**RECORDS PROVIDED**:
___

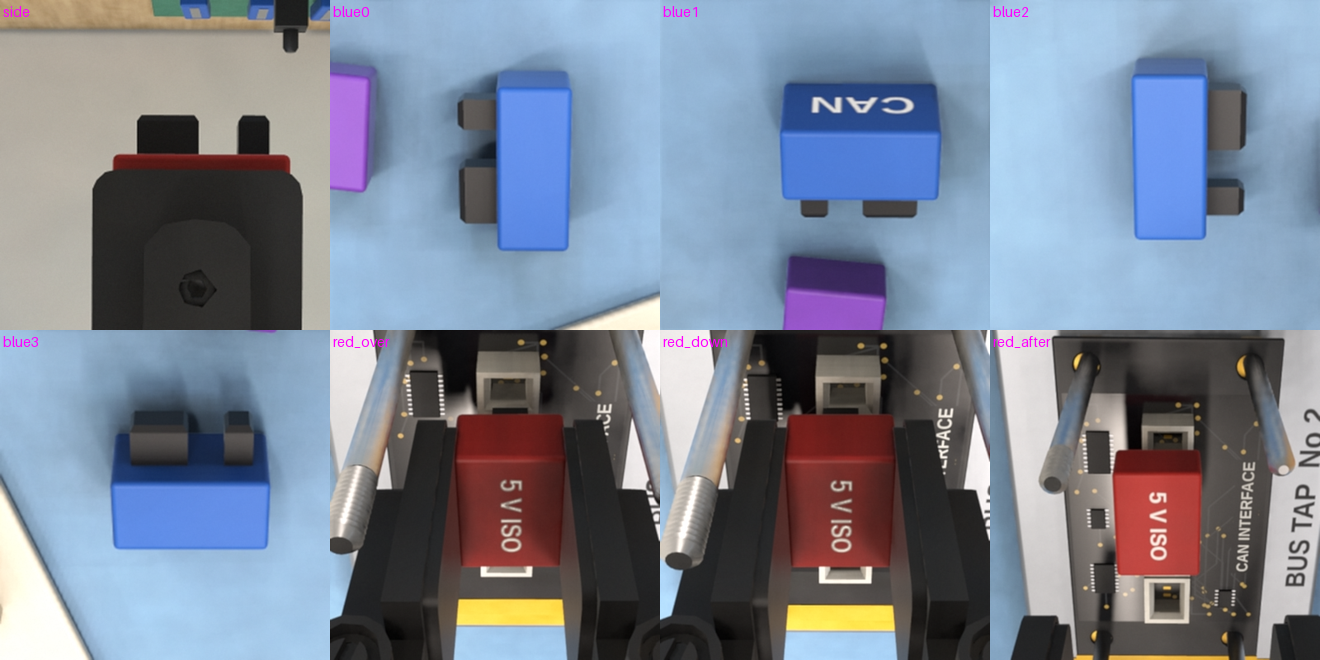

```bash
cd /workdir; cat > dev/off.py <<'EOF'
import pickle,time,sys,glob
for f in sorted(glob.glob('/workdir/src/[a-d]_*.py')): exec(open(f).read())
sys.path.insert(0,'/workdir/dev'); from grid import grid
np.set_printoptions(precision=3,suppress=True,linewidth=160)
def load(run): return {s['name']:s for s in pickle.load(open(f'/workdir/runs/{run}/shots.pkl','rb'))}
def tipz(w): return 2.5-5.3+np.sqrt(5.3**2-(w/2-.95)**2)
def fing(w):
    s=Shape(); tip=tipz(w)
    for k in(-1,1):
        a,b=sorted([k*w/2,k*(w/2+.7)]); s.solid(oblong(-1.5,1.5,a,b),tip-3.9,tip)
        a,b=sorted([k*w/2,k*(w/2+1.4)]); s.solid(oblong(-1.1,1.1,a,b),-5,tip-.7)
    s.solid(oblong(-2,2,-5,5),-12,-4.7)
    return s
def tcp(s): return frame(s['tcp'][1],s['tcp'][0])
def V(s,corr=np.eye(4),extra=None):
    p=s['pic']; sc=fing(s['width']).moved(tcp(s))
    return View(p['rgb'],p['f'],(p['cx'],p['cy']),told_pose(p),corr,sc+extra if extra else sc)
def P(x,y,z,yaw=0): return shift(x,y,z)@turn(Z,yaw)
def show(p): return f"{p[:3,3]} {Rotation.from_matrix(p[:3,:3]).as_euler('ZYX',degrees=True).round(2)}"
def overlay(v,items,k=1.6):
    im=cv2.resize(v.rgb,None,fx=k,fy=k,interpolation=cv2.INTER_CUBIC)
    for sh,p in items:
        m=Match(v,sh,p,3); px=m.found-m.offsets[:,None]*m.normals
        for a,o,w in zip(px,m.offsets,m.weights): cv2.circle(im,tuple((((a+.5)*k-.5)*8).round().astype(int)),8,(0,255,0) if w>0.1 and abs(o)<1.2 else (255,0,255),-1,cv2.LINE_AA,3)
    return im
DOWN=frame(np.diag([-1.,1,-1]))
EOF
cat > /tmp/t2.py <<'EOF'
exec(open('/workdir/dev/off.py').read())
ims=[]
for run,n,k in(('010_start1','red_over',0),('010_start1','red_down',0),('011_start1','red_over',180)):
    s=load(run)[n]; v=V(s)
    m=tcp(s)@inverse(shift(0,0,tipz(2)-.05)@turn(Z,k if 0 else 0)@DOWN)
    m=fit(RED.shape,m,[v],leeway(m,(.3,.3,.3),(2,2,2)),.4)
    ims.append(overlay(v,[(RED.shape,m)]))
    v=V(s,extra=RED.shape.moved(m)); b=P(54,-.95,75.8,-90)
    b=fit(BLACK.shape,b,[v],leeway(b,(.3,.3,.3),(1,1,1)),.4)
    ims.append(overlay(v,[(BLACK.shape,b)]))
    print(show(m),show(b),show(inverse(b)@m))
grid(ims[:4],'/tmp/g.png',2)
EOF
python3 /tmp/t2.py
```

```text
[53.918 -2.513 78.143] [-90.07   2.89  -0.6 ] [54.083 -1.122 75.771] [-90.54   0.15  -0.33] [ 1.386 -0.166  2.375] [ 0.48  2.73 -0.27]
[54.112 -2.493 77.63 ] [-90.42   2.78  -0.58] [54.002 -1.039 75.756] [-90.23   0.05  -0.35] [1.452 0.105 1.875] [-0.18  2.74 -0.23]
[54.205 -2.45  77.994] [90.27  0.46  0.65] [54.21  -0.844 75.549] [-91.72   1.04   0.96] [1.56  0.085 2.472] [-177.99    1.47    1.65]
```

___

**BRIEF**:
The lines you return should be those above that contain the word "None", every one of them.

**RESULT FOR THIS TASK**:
def V(s,corr=np.eye(4),extra=None):
    im=cv2.resize(v.rgb,None,fx=k,fy=k,interpolation=cv2.INTER_CUBIC)
        m=Match(v,sh,p,3); px=m.found-m.offsets[:,None]*m.normals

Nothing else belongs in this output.